The actual depth, breadth, and length of affordability on the site are highly contingent on the vagaries of the market: there will only be funding for affordable housing and any other public benefits after relocation costs for the older adult center, HPD and the seven other displaced agencies are covered. After the sale, some public employees working out of 100 Gold Street will be shuffled into other public buildings across the five boroughs.
In the meantime, the city will lease back 100 Gold Street from its new owner, while shopping for office space for HPD and commercial space for Hamilton Madison. Agency relocations have been common in recent years, and this administration has come under scrutiny for relocating the Department for the Aging, the agency that runs Hamilton Madison, to an office building owned by a prominent Adams donor. Coincidentally, landlords have been fueling Adams’ re-election bid, helping to keep the campaign afloat as it continues to implode, while also donating prolifically to other candidates in order to ensure their place in the next administration’s priorities.

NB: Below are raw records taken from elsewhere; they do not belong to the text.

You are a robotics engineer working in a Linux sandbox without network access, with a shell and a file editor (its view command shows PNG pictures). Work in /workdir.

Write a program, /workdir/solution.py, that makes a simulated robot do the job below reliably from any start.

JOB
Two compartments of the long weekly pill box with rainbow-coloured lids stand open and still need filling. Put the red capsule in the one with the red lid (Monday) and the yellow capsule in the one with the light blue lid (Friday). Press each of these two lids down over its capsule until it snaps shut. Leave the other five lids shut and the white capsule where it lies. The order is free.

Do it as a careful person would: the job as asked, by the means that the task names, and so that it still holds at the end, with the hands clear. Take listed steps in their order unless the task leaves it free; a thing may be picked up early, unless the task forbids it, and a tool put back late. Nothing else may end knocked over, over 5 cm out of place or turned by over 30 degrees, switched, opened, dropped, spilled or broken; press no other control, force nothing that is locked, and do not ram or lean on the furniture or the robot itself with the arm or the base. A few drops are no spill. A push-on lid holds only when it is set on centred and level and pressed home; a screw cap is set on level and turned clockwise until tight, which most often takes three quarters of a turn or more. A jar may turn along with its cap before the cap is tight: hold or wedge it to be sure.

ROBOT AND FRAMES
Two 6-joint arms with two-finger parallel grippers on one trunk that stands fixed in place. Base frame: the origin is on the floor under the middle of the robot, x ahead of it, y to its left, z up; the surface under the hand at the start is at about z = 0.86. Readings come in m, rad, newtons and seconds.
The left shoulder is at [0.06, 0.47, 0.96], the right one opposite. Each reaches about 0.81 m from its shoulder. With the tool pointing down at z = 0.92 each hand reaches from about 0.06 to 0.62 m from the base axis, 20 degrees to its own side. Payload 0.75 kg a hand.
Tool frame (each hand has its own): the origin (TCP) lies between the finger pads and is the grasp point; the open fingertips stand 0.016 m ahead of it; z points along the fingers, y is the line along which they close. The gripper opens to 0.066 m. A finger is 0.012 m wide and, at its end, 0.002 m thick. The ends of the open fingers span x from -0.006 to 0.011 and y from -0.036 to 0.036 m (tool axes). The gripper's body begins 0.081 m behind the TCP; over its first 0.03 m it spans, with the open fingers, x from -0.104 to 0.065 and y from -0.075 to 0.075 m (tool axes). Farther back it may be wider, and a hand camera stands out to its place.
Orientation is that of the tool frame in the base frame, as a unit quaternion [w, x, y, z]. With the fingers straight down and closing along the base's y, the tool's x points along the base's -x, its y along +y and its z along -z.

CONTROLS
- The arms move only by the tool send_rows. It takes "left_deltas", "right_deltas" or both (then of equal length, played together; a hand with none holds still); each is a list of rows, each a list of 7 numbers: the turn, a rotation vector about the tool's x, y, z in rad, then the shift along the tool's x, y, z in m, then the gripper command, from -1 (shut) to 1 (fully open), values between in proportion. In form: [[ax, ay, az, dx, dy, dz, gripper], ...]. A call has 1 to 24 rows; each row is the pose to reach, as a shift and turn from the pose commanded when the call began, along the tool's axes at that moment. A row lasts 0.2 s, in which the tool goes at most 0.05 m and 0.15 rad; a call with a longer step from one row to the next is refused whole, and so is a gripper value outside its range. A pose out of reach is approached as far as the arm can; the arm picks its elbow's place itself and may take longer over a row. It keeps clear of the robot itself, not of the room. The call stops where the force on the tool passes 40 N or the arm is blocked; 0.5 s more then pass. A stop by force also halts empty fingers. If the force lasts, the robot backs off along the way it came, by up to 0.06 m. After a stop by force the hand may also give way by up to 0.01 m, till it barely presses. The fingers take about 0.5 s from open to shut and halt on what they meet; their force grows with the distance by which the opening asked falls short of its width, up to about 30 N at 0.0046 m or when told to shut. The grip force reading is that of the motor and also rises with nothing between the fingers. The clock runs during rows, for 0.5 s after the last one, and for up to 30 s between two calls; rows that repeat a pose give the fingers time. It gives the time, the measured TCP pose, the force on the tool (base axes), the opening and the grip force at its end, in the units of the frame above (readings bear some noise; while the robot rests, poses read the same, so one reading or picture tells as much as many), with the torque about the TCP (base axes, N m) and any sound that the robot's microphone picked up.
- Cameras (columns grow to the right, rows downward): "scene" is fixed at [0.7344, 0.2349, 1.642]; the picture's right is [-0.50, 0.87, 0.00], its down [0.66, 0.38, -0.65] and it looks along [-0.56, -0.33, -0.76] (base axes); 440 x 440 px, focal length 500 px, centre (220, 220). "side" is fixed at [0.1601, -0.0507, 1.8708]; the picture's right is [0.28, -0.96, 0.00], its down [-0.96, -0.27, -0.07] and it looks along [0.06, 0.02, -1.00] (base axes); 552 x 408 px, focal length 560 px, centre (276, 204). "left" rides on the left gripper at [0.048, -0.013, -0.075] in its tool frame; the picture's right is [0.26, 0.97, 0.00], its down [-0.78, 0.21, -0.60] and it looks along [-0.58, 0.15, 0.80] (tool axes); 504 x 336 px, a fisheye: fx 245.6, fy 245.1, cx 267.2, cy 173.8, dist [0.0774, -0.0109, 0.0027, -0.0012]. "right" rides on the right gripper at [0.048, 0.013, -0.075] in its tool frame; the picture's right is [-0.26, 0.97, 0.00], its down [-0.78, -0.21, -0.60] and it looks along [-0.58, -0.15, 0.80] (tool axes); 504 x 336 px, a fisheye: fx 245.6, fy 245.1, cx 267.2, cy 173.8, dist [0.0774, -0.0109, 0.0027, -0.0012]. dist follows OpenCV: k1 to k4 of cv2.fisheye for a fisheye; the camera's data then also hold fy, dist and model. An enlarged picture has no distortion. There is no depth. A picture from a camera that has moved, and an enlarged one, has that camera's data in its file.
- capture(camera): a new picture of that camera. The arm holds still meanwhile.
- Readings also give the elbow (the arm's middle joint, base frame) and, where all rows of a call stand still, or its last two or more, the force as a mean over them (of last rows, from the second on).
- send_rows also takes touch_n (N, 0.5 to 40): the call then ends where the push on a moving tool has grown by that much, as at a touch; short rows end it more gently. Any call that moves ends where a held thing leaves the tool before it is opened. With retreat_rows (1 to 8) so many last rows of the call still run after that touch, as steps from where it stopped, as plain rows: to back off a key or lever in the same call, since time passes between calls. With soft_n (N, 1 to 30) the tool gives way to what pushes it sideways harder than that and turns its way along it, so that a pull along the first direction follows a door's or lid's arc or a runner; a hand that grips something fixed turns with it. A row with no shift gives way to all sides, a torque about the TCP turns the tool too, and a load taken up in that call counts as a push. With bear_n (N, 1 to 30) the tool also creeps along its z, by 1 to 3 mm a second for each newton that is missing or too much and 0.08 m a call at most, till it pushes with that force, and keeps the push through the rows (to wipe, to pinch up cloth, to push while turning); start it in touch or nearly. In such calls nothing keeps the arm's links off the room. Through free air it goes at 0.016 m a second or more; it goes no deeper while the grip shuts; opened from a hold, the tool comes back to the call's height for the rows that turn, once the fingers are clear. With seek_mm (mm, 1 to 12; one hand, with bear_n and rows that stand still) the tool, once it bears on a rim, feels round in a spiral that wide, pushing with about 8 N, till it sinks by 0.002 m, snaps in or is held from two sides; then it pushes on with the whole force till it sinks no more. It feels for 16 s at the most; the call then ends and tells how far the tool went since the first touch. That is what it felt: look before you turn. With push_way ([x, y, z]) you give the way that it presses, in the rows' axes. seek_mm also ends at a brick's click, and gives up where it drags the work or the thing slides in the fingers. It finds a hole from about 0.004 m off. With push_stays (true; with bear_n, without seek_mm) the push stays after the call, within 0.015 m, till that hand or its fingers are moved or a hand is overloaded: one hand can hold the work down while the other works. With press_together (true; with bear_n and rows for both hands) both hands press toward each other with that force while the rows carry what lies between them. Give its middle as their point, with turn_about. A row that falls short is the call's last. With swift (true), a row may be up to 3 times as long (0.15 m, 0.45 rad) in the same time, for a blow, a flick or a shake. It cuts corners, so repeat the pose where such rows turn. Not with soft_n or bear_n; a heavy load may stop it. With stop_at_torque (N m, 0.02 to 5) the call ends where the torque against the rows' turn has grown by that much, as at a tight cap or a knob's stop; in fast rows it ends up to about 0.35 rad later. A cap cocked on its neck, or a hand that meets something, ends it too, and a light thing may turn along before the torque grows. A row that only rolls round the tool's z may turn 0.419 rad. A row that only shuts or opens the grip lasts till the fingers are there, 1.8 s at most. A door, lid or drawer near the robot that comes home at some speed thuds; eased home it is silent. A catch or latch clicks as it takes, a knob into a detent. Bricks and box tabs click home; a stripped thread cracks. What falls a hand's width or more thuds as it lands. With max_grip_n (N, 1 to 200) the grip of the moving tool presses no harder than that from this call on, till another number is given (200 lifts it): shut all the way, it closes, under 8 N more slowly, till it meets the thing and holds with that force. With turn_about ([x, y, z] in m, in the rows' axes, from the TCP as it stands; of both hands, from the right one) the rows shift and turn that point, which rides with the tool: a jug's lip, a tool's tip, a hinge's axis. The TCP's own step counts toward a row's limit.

While there is no sign of impropriety in the 100 Gold Street deal, it is a blatant developer giveaway. Its public benefits are an illusion projected by an administration that expended all its credibility long ago. The sale is justified by an arbitrary goal written into a press release that will be forgotten as soon as the current mayor leaves office. The end result of the transaction will be that a lucky developer will get to build a luxury high-rise on some of the most expensive land in the U.S., while hundreds of civil servants and thousands of HPD clients will likely have longer commutes. A popular senior center will have to look for a new home, and the public will get a pinky-swear promise that their rents will decrease, one day, once the city helps build enough luxury rental units (a submarket that is quietly experiencing an over-supply crisis).
Mayor Adams is just the latest in a long line of New York City mayors who have given away public land to private developers. In 2018, a vacant land advocacy group identified over 200 lots that were sold to developers for $1 or less under the de Blasio administration. Under former mayor Bloomberg’s three terms, mind-boggling public resources went into transformational mega projects—Hudson Yards, Barclay’s Center—while our public institutions, including public housing, languished. And long before Giuliani was peddling election denialism, he presided over a civic fire-sale as former mayor of New York, giving away thousands of city-managed buildings for next to nothing and privatizing the city’s tax foreclosure system.
With affordability at the center of political debates and a New York real estate heir in the White House (again), the 2025 mayoral primary presents an opportunity to change course. At a base level, the next mayor has to use the city’s leverage in transactions involving public resources—especially land—to maximize public benefit, including deep and permanent housing affordability. As for 100 Gold Street, the city should use the site for an emblematic high-rise with comfortable offices for HPD workers and clients, a state-of-the-art senior center, and hundreds of permanently affordable, social housing apartments.
More broadly, the future administration must stop hiding behind the myth of a hapless and unsophisticated public sector playing second fiddle to private investors. We are a wealthy city with enough resources to house all New Yorkers. Our next mayor needs to acknowledge that and plan accordingly.
Mironova, Stein and Thompson are senior housing policy analysts at the Community Service Society of New York.*
*Editor’s note: CSS is among City Limits’ funders.